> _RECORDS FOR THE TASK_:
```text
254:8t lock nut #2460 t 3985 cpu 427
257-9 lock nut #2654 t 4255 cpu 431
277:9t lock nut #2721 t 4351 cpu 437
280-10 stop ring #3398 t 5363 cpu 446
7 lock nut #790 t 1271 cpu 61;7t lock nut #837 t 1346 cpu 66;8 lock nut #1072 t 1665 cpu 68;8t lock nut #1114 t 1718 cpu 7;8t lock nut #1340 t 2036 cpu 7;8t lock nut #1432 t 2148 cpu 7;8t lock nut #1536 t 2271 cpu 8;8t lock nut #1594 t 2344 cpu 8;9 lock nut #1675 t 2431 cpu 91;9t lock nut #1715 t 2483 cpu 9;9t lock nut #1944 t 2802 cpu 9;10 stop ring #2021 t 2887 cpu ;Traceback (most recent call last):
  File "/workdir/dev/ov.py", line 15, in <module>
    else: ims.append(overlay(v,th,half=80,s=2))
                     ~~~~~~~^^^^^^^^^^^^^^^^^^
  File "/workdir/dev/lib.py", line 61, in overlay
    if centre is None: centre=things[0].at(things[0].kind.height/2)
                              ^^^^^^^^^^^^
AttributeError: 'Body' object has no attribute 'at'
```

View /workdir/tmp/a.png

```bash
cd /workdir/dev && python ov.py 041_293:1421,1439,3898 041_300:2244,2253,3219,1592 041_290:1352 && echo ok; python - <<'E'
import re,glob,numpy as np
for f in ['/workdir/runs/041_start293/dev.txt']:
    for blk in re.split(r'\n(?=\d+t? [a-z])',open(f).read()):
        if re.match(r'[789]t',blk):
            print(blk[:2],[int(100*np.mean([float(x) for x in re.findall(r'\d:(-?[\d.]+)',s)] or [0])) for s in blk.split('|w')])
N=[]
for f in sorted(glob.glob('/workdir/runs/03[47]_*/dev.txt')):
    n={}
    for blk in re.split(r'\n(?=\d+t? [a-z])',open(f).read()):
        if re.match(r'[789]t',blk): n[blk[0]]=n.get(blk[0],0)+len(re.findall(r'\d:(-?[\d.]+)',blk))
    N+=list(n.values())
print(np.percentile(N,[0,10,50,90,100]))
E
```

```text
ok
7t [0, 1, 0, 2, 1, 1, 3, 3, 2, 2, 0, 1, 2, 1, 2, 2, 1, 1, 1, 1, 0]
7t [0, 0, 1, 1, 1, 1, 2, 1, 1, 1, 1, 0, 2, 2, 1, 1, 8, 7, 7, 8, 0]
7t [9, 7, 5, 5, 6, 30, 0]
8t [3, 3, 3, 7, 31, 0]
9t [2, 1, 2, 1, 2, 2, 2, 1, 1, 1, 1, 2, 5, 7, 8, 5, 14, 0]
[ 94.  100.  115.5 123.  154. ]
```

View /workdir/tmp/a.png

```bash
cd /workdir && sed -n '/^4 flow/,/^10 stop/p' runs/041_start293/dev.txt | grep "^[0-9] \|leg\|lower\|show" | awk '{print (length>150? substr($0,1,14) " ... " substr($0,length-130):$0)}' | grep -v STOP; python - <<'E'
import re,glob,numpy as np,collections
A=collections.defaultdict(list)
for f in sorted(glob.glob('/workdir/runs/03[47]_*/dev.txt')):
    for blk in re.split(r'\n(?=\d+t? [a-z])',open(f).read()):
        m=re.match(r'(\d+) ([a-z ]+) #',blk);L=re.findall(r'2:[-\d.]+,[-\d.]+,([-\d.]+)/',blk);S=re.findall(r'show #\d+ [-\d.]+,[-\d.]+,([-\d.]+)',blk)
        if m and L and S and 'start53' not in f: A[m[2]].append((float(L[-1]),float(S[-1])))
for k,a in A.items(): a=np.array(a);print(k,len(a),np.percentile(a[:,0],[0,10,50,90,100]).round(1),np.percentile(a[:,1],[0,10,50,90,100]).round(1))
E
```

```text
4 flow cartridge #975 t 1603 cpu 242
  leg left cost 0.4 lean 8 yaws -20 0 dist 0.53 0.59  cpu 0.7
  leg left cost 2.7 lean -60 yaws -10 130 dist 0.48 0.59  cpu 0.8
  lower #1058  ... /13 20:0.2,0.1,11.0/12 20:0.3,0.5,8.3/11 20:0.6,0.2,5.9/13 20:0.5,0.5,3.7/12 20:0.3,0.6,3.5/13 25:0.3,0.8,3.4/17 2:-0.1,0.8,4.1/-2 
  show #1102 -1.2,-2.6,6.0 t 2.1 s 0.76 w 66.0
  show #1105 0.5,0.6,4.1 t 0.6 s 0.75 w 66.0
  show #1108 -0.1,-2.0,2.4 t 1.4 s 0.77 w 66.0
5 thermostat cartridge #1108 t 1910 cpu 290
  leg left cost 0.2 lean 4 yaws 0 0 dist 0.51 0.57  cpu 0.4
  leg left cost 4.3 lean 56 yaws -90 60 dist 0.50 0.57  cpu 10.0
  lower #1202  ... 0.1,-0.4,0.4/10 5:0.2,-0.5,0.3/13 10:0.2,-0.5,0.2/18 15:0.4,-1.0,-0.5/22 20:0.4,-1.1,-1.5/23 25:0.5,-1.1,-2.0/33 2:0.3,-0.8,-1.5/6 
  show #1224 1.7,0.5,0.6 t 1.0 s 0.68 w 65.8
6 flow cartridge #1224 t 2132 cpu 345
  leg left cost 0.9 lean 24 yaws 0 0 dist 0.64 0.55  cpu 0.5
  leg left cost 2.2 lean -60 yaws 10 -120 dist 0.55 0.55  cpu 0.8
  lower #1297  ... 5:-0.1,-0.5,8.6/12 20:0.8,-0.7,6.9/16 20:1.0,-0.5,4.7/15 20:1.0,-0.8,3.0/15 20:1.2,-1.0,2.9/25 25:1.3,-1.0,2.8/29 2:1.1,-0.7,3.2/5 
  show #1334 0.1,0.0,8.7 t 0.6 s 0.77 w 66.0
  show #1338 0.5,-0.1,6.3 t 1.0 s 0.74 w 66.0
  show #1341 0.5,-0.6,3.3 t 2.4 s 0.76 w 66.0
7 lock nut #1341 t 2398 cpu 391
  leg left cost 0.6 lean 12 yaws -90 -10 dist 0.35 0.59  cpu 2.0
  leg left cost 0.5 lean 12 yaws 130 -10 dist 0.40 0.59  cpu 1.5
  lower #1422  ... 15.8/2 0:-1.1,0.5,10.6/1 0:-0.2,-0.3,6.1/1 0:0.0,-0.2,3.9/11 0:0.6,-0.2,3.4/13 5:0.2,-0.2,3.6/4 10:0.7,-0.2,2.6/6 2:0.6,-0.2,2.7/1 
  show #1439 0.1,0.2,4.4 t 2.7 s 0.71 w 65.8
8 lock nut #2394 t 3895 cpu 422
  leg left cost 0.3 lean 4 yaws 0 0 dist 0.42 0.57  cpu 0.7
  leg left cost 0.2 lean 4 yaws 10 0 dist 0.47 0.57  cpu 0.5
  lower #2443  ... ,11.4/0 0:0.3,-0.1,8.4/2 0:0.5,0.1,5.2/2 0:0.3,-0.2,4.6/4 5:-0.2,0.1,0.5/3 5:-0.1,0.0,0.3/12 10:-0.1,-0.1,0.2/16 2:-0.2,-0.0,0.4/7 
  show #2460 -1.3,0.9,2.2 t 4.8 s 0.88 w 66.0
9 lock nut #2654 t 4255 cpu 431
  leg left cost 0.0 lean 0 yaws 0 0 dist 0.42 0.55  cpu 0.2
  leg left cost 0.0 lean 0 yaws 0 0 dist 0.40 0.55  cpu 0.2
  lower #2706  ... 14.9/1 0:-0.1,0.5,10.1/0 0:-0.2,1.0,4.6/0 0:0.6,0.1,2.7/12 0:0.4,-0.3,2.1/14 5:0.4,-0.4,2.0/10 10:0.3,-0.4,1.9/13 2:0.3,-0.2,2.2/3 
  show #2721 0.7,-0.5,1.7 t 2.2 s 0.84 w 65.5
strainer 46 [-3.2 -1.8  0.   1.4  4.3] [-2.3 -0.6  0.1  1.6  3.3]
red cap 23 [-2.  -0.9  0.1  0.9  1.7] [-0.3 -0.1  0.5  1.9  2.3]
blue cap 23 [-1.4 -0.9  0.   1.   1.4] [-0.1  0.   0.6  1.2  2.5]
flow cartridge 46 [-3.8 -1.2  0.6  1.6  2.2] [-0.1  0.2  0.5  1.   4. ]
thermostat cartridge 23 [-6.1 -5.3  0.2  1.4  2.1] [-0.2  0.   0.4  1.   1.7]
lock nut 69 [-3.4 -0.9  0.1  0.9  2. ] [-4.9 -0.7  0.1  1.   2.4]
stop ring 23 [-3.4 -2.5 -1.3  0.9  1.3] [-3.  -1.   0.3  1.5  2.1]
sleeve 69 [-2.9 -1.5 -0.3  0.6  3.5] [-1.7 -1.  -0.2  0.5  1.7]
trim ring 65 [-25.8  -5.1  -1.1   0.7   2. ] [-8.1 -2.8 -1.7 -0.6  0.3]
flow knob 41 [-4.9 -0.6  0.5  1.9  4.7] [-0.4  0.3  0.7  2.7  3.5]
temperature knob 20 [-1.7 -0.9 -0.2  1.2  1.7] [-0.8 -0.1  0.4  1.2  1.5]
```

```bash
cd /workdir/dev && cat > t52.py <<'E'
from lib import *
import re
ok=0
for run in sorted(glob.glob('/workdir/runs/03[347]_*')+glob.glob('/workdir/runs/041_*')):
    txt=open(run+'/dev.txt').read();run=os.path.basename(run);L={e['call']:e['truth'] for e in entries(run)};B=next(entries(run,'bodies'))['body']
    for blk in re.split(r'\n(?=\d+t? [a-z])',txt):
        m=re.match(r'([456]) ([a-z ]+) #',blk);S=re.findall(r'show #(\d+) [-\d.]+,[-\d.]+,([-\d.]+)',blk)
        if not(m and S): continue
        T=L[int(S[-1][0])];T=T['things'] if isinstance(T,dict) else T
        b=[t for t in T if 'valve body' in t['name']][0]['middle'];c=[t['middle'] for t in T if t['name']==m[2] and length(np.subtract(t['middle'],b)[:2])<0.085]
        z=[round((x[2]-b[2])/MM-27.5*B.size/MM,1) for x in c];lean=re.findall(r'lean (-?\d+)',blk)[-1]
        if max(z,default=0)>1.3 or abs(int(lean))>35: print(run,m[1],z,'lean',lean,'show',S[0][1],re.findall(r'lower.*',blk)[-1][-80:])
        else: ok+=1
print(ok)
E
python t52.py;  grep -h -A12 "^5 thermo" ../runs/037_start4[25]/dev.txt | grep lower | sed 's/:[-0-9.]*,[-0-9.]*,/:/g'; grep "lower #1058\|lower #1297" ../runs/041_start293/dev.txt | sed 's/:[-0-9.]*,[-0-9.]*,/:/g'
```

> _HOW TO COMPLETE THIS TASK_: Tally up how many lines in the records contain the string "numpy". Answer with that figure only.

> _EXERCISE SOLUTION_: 2